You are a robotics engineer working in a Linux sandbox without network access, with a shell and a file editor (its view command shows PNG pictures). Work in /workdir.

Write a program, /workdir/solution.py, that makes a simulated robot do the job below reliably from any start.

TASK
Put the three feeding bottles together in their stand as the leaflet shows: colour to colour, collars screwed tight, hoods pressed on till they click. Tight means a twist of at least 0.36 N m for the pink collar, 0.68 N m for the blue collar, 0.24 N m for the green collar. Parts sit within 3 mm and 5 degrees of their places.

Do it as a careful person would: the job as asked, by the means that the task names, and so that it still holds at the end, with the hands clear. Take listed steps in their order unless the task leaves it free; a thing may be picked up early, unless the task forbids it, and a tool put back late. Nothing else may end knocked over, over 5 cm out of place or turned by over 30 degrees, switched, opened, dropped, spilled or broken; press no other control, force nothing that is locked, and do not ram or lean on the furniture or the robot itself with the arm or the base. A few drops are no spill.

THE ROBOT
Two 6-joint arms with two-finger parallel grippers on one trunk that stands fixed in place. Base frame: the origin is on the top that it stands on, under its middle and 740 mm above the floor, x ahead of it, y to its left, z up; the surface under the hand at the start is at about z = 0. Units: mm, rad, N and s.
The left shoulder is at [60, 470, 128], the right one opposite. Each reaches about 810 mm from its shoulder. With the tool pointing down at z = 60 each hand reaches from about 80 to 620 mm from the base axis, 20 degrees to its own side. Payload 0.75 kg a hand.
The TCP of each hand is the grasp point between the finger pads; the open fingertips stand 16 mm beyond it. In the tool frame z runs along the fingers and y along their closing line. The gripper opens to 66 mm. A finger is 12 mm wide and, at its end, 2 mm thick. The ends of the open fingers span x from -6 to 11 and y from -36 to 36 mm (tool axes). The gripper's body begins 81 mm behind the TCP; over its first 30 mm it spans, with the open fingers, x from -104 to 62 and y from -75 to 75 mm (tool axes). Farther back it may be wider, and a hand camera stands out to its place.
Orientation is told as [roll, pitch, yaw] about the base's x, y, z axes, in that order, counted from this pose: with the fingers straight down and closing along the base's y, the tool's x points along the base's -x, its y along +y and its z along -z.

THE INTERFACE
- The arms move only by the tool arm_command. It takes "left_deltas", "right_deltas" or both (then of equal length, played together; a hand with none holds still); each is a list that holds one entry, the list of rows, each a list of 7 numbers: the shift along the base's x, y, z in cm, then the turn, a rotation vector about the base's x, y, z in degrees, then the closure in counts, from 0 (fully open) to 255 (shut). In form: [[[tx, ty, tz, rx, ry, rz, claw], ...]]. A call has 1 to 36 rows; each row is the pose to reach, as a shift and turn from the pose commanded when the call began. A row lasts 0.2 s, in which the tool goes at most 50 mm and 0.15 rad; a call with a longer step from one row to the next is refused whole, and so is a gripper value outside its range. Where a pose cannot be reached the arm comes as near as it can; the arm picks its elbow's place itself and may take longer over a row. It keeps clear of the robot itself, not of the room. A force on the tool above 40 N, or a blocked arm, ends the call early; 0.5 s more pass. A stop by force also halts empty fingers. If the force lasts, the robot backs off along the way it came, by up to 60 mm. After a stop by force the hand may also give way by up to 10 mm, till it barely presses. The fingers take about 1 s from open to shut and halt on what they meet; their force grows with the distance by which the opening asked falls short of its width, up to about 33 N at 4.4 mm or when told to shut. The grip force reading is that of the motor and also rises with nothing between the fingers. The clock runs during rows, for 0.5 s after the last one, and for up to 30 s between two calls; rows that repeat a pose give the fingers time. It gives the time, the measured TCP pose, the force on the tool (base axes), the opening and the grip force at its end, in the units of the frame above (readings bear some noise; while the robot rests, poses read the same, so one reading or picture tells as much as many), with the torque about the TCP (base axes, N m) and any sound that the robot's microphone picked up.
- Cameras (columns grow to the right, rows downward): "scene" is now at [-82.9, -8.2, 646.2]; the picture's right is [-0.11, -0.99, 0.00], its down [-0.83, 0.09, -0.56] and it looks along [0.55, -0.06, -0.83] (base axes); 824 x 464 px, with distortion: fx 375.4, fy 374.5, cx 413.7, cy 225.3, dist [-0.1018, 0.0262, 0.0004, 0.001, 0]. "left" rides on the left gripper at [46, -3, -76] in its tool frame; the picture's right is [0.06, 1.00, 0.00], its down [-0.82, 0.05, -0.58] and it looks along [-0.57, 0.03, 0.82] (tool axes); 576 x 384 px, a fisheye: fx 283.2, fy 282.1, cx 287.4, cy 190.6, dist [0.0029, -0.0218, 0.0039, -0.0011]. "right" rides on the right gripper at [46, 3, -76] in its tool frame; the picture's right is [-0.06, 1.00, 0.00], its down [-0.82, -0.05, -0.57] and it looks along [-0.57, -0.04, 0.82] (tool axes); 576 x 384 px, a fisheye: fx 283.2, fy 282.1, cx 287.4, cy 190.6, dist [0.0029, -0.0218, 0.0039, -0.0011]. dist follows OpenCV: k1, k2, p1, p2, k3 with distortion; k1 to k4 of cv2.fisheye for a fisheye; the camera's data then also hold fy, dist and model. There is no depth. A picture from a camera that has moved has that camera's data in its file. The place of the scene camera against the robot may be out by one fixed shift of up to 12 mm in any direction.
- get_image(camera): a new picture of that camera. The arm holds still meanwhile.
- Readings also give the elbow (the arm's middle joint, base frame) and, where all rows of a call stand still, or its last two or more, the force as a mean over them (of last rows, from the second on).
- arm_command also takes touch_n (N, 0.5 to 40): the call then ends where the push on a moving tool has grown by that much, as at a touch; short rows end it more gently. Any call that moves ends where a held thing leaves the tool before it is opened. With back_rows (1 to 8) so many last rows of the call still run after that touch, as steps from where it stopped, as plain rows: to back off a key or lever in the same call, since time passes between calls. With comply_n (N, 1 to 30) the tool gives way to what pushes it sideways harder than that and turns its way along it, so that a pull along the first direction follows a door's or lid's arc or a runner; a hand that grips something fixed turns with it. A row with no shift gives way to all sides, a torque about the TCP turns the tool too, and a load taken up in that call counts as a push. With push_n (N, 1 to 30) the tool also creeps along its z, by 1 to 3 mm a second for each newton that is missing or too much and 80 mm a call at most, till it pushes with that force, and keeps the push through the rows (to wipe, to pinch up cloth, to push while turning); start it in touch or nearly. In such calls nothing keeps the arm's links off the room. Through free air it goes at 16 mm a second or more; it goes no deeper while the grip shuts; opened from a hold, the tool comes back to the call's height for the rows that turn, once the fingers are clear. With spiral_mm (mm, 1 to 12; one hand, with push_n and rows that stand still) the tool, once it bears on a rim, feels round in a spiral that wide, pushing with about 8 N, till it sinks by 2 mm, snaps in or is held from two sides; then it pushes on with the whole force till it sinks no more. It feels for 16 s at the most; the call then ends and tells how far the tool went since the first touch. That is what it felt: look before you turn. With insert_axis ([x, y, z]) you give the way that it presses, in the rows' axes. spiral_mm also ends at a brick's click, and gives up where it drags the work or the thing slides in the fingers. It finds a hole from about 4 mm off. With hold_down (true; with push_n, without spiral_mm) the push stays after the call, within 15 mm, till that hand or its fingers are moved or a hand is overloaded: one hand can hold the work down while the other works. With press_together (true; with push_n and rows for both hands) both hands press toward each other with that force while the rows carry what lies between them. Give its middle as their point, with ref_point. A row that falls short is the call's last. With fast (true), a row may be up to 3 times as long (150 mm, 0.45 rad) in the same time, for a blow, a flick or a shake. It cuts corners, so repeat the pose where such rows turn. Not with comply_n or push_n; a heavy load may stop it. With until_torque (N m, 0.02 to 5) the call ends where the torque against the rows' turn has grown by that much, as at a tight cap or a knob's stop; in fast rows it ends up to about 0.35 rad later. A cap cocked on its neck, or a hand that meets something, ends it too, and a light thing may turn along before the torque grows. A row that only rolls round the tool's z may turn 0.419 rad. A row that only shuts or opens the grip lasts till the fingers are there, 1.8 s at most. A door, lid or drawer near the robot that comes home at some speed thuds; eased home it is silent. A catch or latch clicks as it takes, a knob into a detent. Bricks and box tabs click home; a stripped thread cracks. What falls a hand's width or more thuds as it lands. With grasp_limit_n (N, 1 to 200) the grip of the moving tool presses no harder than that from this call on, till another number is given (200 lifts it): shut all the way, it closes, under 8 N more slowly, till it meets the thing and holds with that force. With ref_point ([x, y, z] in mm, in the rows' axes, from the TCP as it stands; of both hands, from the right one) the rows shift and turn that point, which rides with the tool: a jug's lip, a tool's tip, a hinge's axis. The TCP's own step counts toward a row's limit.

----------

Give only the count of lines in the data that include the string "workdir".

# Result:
2